Today I held in my hands a piece of paper.
As paper goes, it’s a nice piece, but as with all such things it’s the content that makes it valuable to me.
This piece of paper newly identifies me as Mr Lee Malise Hulme.
Let’s do that again – I am now Mr. Lee Hulme.
It’s step 1 of a bunch more steps. It’s the thing the gender clinic require of me, before anything else can happen. The psychologist I saw this month said she was happy to move forwards, and that meant it was time.
So I did it!
It’s not legal until I get someone to witness me signing it. Then I have to send it back to get some notarised copies made – for the bank and such. And then things with my name on it will be changed. to Mr Lee Hulme.

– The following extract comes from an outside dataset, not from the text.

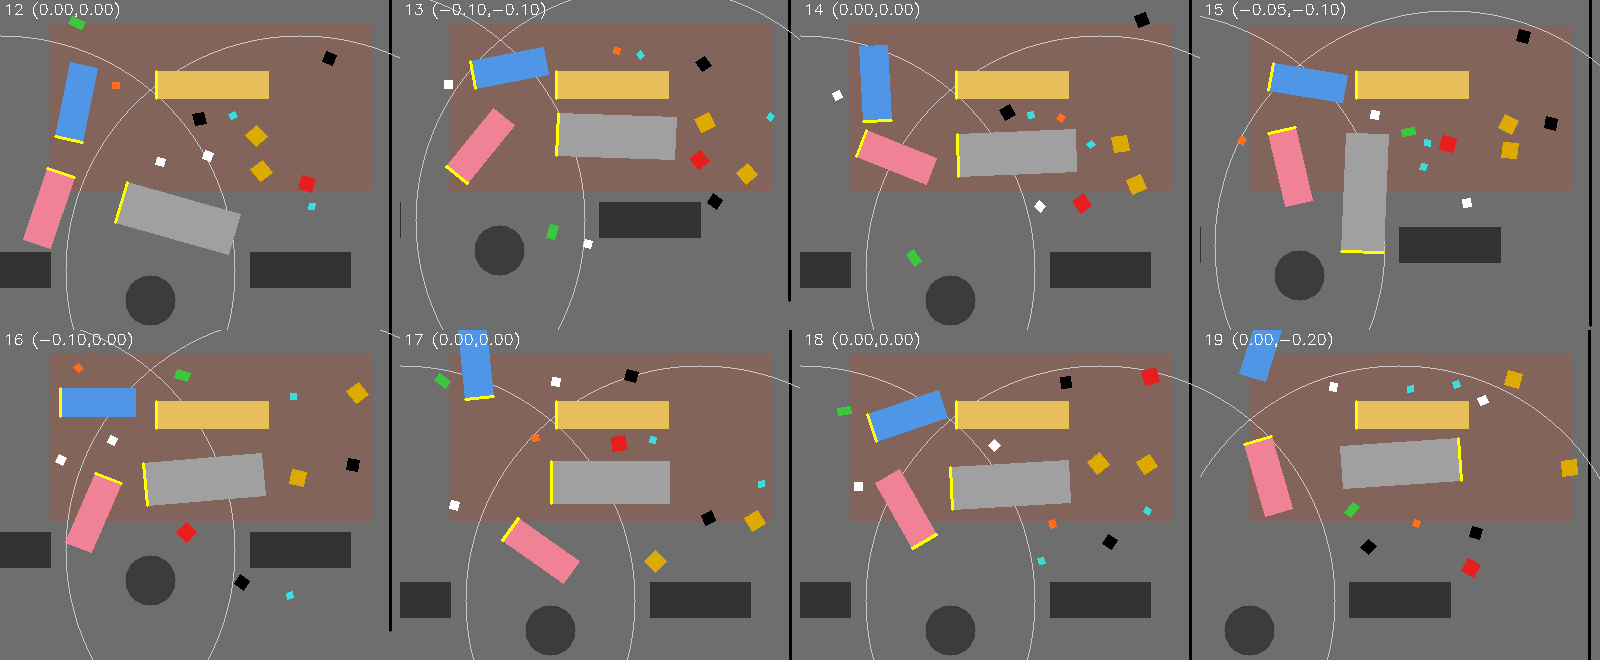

It feels so strange to see it there, to see it coming out of my keyboard, to hear it coming out of my mouth. I spent so long in the dark, trying to be a girl, trying to find ways to be what I always knew I wasn’t.
Strange…yes. But it also feels right, for the first time. I feel like one day, finally, the outsides might match the insides.
I spent so long pretending to be what I wasn’t, feeling like an alien in m own body, that I’m still not entirely sure how to be me – or what that even means. But I get to learn. I asked myself the hard questions, the ones I’d hidden form for so long, and I made a choice. And now I get to learn what it looks like and what it feels like to be me.
As someone who has always felt out of place, always felt like the square peg, even to myself, the possibilities are a little mind-blowing, and more than a little terrifying.
I’m grateful for all the love I have from people as I do this. I couldn’t do it alone.
Of course, there are those who have felt unable to accept or support me. I can’t change that, but I can’t hold it against them either. I can just hope that one day they’ll be in a place where they’re able to learn.
I’m in a better position than a lot of trans people find themselves. I have friends, I have some of my family, I have both my jobs and all my communities online and off, all showing support.
I still have a long questline to face, but I just passed a major checkpoint
My default position on things remains openness. Any questions, I’m always happy to answer.